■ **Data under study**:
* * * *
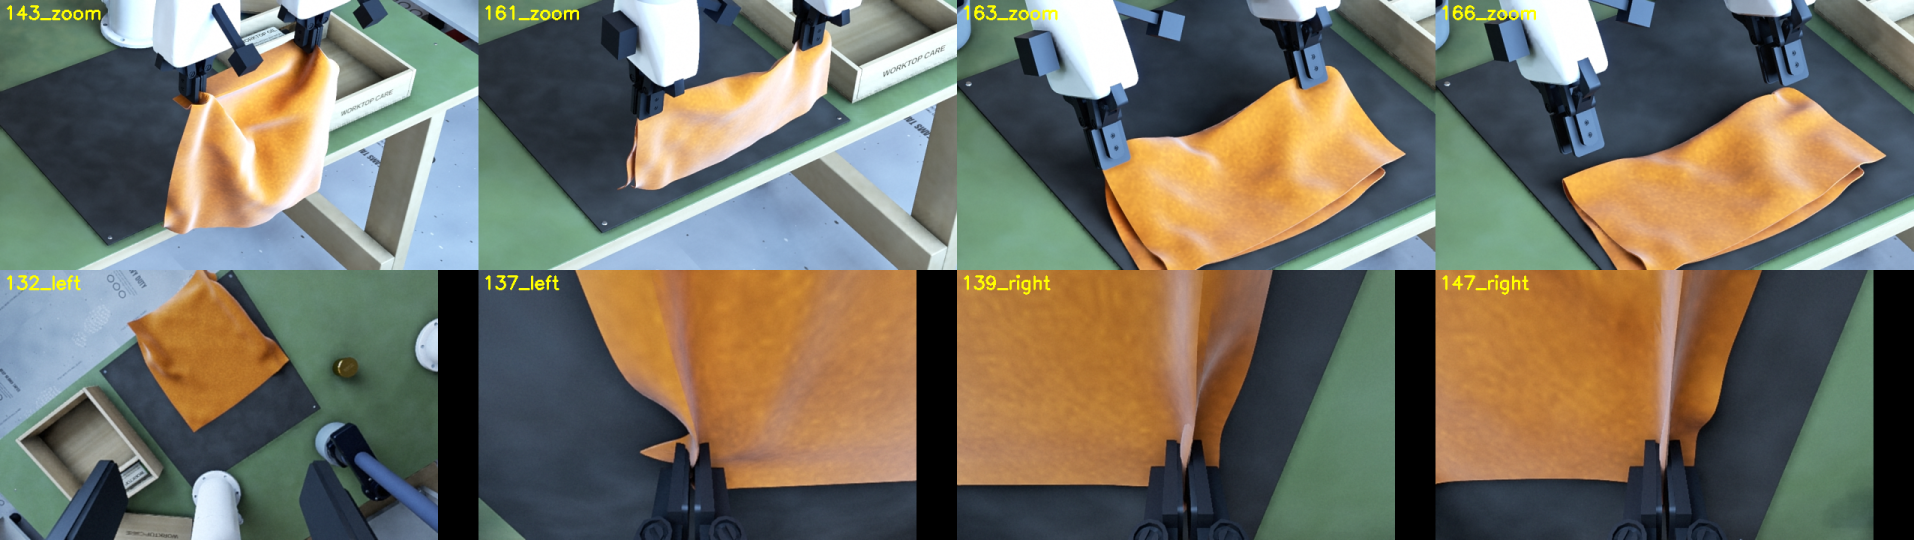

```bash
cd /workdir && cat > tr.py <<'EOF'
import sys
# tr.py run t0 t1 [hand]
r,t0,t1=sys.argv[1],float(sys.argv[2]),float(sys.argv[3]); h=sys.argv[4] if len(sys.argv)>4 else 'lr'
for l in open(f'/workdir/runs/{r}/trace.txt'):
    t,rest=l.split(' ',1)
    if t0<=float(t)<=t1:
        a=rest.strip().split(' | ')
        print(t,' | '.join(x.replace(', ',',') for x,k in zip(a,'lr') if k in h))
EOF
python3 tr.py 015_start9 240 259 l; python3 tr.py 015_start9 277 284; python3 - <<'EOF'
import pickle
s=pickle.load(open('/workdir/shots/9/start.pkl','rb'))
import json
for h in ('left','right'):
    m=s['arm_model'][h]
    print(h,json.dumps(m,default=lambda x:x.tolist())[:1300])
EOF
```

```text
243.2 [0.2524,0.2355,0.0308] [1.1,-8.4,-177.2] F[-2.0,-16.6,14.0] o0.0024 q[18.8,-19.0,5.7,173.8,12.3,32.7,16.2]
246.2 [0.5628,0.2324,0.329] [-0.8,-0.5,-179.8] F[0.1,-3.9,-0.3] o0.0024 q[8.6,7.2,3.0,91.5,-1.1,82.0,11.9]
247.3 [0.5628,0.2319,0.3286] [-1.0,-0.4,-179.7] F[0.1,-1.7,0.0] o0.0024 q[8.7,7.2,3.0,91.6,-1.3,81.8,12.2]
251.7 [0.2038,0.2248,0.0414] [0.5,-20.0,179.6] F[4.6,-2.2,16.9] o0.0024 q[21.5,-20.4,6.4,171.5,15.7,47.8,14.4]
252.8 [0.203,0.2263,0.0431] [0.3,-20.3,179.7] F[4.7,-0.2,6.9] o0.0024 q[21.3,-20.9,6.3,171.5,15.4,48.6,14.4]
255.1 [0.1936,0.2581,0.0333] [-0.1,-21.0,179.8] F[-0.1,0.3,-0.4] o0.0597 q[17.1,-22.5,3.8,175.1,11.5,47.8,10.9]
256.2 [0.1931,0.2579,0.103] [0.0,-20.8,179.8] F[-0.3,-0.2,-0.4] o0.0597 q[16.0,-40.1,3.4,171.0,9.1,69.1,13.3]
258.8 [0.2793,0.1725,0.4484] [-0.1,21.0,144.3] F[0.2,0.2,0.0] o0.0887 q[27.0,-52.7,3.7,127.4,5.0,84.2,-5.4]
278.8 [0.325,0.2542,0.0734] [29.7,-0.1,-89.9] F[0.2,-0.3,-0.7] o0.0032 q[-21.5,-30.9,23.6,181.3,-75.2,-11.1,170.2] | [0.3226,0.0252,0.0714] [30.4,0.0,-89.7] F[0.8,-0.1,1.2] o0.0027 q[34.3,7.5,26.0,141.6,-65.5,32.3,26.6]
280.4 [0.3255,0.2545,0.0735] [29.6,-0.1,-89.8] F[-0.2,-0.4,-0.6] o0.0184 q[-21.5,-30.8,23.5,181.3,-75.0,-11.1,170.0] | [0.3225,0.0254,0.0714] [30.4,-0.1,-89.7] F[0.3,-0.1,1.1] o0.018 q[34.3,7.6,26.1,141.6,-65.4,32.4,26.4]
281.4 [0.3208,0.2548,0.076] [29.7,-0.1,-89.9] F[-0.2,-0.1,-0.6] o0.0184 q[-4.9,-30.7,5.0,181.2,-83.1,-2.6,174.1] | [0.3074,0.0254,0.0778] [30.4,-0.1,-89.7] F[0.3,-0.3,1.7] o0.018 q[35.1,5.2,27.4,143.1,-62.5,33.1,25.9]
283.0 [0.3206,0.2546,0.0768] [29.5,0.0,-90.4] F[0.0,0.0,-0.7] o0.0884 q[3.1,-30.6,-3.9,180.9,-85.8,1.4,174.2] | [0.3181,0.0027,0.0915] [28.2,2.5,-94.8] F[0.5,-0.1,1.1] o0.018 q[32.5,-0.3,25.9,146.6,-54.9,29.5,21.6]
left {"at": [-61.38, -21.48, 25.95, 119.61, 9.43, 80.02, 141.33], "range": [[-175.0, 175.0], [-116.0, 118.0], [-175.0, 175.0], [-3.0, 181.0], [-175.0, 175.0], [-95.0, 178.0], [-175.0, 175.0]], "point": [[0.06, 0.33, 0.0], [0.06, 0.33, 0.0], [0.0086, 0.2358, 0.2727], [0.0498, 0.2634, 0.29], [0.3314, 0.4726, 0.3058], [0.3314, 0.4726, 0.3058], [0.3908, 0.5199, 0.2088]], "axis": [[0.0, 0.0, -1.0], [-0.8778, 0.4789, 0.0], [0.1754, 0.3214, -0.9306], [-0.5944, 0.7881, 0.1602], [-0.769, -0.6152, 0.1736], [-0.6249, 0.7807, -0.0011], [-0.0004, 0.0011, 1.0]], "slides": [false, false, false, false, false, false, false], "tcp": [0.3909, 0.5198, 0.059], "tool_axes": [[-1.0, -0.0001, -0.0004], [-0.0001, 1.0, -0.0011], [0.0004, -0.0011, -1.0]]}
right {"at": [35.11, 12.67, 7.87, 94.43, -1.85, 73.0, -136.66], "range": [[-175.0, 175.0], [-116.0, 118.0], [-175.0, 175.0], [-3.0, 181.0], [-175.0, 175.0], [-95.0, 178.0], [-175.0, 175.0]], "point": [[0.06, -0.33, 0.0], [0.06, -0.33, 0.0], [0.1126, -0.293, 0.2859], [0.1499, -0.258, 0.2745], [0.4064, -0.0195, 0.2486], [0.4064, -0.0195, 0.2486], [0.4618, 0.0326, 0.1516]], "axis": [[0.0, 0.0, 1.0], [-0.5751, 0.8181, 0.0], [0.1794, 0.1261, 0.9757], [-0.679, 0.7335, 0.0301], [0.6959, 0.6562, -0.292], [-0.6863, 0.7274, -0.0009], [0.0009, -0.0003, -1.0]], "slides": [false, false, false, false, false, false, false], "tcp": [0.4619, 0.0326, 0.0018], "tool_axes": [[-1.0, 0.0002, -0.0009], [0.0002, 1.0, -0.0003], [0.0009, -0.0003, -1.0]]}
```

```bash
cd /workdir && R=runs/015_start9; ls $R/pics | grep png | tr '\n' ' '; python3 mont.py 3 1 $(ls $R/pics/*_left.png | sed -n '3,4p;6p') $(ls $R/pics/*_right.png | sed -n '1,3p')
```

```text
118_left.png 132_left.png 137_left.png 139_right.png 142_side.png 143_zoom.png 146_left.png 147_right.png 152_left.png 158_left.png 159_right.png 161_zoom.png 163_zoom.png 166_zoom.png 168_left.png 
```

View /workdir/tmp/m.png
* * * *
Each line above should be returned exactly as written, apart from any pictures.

```bash
cd /workdir && cat > tr.py <<'EOF'
import sys
# tr.py run t0 t1 [hand]
r,t0,t1=sys.argv[1],float(sys.argv[2]),float(sys.argv[3]); h=sys.argv[4] if len(sys.argv)>4 else 'lr'
for l in open(f'/workdir/runs/{r}/trace.txt'):
    t,rest=l.split(' ',1)
    if t0<=float(t)<=t1:
        a=rest.strip().split(' | ')
        print(t,' | '.join(x.replace(', ',',') for x,k in zip(a,'lr') if k in h))
EOF
python3 tr.py 015_start9 240 259 l; python3 tr.py 015_start9 277 284; python3 - <<'EOF'
import pickle
s=pickle.load(open('/workdir/shots/9/start.pkl','rb'))
import json
for h in ('left','right'):
    m=s['arm_model'][h]
    print(h,json.dumps(m,default=lambda x:x.tolist())[:1300])
EOF
```

```text
243.2 [0.2524,0.2355,0.0308] [1.1,-8.4,-177.2] F[-2.0,-16.6,14.0] o0.0024 q[18.8,-19.0,5.7,173.8,12.3,32.7,16.2]
246.2 [0.5628,0.2324,0.329] [-0.8,-0.5,-179.8] F[0.1,-3.9,-0.3] o0.0024 q[8.6,7.2,3.0,91.5,-1.1,82.0,11.9]
247.3 [0.5628,0.2319,0.3286] [-1.0,-0.4,-179.7] F[0.1,-1.7,0.0] o0.0024 q[8.7,7.2,3.0,91.6,-1.3,81.8,12.2]
251.7 [0.2038,0.2248,0.0414] [0.5,-20.0,179.6] F[4.6,-2.2,16.9] o0.0024 q[21.5,-20.4,6.4,171.5,15.7,47.8,14.4]
252.8 [0.203,0.2263,0.0431] [0.3,-20.3,179.7] F[4.7,-0.2,6.9] o0.0024 q[21.3,-20.9,6.3,171.5,15.4,48.6,14.4]
255.1 [0.1936,0.2581,0.0333] [-0.1,-21.0,179.8] F[-0.1,0.3,-0.4] o0.0597 q[17.1,-22.5,3.8,175.1,11.5,47.8,10.9]
256.2 [0.1931,0.2579,0.103] [0.0,-20.8,179.8] F[-0.3,-0.2,-0.4] o0.0597 q[16.0,-40.1,3.4,171.0,9.1,69.1,13.3]
258.8 [0.2793,0.1725,0.4484] [-0.1,21.0,144.3] F[0.2,0.2,0.0] o0.0887 q[27.0,-52.7,3.7,127.4,5.0,84.2,-5.4]
278.8 [0.325,0.2542,0.0734] [29.7,-0.1,-89.9] F[0.2,-0.3,-0.7] o0.0032 q[-21.5,-30.9,23.6,181.3,-75.2,-11.1,170.2] | [0.3226,0.0252,0.0714] [30.4,0.0,-89.7] F[0.8,-0.1,1.2] o0.0027 q[34.3,7.5,26.0,141.6,-65.5,32.3,26.6]
280.4 [0.3255,0.2545,0.0735] [29.6,-0.1,-89.8] F[-0.2,-0.4,-0.6] o0.0184 q[-21.5,-30.8,23.5,181.3,-75.0,-11.1,170.0] | [0.3225,0.0254,0.0714] [30.4,-0.1,-89.7] F[0.3,-0.1,1.1] o0.018 q[34.3,7.6,26.1,141.6,-65.4,32.4,26.4]
281.4 [0.3208,0.2548,0.076] [29.7,-0.1,-89.9] F[-0.2,-0.1,-0.6] o0.0184 q[-4.9,-30.7,5.0,181.2,-83.1,-2.6,174.1] | [0.3074,0.0254,0.0778] [30.4,-0.1,-89.7] F[0.3,-0.3,1.7] o0.018 q[35.1,5.2,27.4,143.1,-62.5,33.1,25.9]
283.0 [0.3206,0.2546,0.0768] [29.5,0.0,-90.4] F[0.0,0.0,-0.7] o0.0884 q[3.1,-30.6,-3.9,180.9,-85.8,1.4,174.2] | [0.3181,0.0027,0.0915] [28.2,2.5,-94.8] F[0.5,-0.1,1.1] o0.018 q[32.5,-0.3,25.9,146.6,-54.9,29.5,21.6]
left {"at": [-61.38, -21.48, 25.95, 119.61, 9.43, 80.02, 141.33], "range": [[-175.0, 175.0], [-116.0, 118.0], [-175.0, 175.0], [-3.0, 181.0], [-175.0, 175.0], [-95.0, 178.0], [-175.0, 175.0]], "point": [[0.06, 0.33, 0.0], [0.06, 0.33, 0.0], [0.0086, 0.2358, 0.2727], [0.0498, 0.2634, 0.29], [0.3314, 0.4726, 0.3058], [0.3314, 0.4726, 0.3058], [0.3908, 0.5199, 0.2088]], "axis": [[0.0, 0.0, -1.0], [-0.8778, 0.4789, 0.0], [0.1754, 0.3214, -0.9306], [-0.5944, 0.7881, 0.1602], [-0.769, -0.6152, 0.1736], [-0.6249, 0.7807, -0.0011], [-0.0004, 0.0011, 1.0]], "slides": [false, false, false, false, false, false, false], "tcp": [0.3909, 0.5198, 0.059], "tool_axes": [[-1.0, -0.0001, -0.0004], [-0.0001, 1.0, -0.0011], [0.0004, -0.0011, -1.0]]}
right {"at": [35.11, 12.67, 7.87, 94.43, -1.85, 73.0, -136.66], "range": [[-175.0, 175.0], [-116.0, 118.0], [-175.0, 175.0], [-3.0, 181.0], [-175.0, 175.0], [-95.0, 178.0], [-175.0, 175.0]], "point": [[0.06, -0.33, 0.0], [0.06, -0.33, 0.0], [0.1126, -0.293, 0.2859], [0.1499, -0.258, 0.2745], [0.4064, -0.0195, 0.2486], [0.4064, -0.0195, 0.2486], [0.4618, 0.0326, 0.1516]], "axis": [[0.0, 0.0, 1.0], [-0.5751, 0.8181, 0.0], [0.1794, 0.1261, 0.9757], [-0.679, 0.7335, 0.0301], [0.6959, 0.6562, -0.292], [-0.6863, 0.7274, -0.0009], [0.0009, -0.0003, -1.0]], "slides": [false, false, false, false, false, false, false], "tcp": [0.4619, 0.0326, 0.0018], "tool_axes": [[-1.0, 0.0002, -0.0009], [0.0002, 1.0, -0.0003], [0.0009, -0.0003, -1.0]]}
```

```bash
cd /workdir && R=runs/015_start9; ls $R/pics | grep png | tr '\n' ' '; python3 mont.py 3 1 $(ls $R/pics/*_left.png | sed -n '3,4p;6p') $(ls $R/pics/*_right.png | sed -n '1,3p')
```

```text
118_left.png 132_left.png 137_left.png 139_right.png 142_side.png 143_zoom.png 146_left.png 147_right.png 152_left.png 158_left.png 159_right.png 161_zoom.png 163_zoom.png 166_zoom.png 168_left.png 
```

View /workdir/tmp/m.png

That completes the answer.